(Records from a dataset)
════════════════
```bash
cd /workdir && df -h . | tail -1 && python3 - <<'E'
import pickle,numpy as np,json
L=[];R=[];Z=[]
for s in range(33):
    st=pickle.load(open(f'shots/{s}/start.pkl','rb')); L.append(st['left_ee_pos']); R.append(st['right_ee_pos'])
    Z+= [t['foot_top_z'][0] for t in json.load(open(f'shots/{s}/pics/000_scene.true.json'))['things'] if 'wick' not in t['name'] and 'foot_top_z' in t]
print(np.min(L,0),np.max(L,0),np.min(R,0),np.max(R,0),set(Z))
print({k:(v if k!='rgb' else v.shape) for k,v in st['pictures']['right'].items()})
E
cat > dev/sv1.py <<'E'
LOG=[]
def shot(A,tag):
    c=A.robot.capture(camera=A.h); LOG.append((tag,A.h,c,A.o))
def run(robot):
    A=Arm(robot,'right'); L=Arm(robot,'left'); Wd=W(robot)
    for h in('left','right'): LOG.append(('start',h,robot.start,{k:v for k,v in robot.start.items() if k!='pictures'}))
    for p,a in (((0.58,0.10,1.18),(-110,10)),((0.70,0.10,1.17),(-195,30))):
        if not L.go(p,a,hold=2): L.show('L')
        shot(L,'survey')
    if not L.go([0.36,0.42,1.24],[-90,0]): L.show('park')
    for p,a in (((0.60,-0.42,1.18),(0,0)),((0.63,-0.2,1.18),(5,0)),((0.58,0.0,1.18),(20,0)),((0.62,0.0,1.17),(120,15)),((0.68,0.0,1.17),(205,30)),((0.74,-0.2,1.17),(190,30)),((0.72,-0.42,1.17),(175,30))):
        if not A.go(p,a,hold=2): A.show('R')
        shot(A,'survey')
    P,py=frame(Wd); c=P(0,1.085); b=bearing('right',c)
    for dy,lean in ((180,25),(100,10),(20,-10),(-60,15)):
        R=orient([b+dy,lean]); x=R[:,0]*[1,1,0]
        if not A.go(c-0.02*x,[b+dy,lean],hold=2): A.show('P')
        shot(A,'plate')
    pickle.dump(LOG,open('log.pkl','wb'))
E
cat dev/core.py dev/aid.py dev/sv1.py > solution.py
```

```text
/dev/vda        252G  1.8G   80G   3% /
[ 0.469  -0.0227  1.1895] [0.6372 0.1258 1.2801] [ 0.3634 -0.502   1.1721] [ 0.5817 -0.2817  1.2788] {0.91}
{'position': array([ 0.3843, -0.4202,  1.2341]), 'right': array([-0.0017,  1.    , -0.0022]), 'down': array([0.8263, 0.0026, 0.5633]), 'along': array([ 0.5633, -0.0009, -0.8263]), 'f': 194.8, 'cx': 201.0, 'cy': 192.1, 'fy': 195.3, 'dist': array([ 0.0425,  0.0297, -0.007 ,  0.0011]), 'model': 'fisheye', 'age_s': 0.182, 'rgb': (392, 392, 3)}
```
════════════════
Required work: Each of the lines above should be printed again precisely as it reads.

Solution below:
```bash
cd /workdir && df -h . | tail -1 && python3 - <<'E'
import pickle,numpy as np,json
L=[];R=[];Z=[]
for s in range(33):
    st=pickle.load(open(f'shots/{s}/start.pkl','rb')); L.append(st['left_ee_pos']); R.append(st['right_ee_pos'])
    Z+= [t['foot_top_z'][0] for t in json.load(open(f'shots/{s}/pics/000_scene.true.json'))['things'] if 'wick' not in t['name'] and 'foot_top_z' in t]
print(np.min(L,0),np.max(L,0),np.min(R,0),np.max(R,0),set(Z))
print({k:(v if k!='rgb' else v.shape) for k,v in st['pictures']['right'].items()})
E
cat > dev/sv1.py <<'E'
LOG=[]
def shot(A,tag):
    c=A.robot.capture(camera=A.h); LOG.append((tag,A.h,c,A.o))
def run(robot):
    A=Arm(robot,'right'); L=Arm(robot,'left'); Wd=W(robot)
    for h in('left','right'): LOG.append(('start',h,robot.start,{k:v for k,v in robot.start.items() if k!='pictures'}))
    for p,a in (((0.58,0.10,1.18),(-110,10)),((0.70,0.10,1.17),(-195,30))):
        if not L.go(p,a,hold=2): L.show('L')
        shot(L,'survey')
    if not L.go([0.36,0.42,1.24],[-90,0]): L.show('park')
    for p,a in (((0.60,-0.42,1.18),(0,0)),((0.63,-0.2,1.18),(5,0)),((0.58,0.0,1.18),(20,0)),((0.62,0.0,1.17),(120,15)),((0.68,0.0,1.17),(205,30)),((0.74,-0.2,1.17),(190,30)),((0.72,-0.42,1.17),(175,30))):
        if not A.go(p,a,hold=2): A.show('R')
        shot(A,'survey')
    P,py=frame(Wd); c=P(0,1.085); b=bearing('right',c)
    for dy,lean in ((180,25),(100,10),(20,-10),(-60,15)):
        R=orient([b+dy,lean]); x=R[:,0]*[1,1,0]
        if not A.go(c-0.02*x,[b+dy,lean],hold=2): A.show('P')
        shot(A,'plate')
    pickle.dump(LOG,open('log.pkl','wb'))
E
cat dev/core.py dev/aid.py dev/sv1.py > solution.py
```

```text
/dev/vda        252G  1.8G   80G   3% /
[ 0.469  -0.0227  1.1895] [0.6372 0.1258 1.2801] [ 0.3634 -0.502   1.1721] [ 0.5817 -0.2817  1.2788] {0.91}
{'position': array([ 0.3843, -0.4202,  1.2341]), 'right': array([-0.0017,  1.    , -0.0022]), 'down': array([0.8263, 0.0026, 0.5633]), 'along': array([ 0.5633, -0.0009, -0.8263]), 'f': 194.8, 'cx': 201.0, 'cy': 192.1, 'fy': 195.3, 'dist': array([ 0.0425,  0.0297, -0.007 ,  0.0011]), 'model': 'fisheye', 'age_s': 0.182, 'rgb': (392, 392, 3)}
```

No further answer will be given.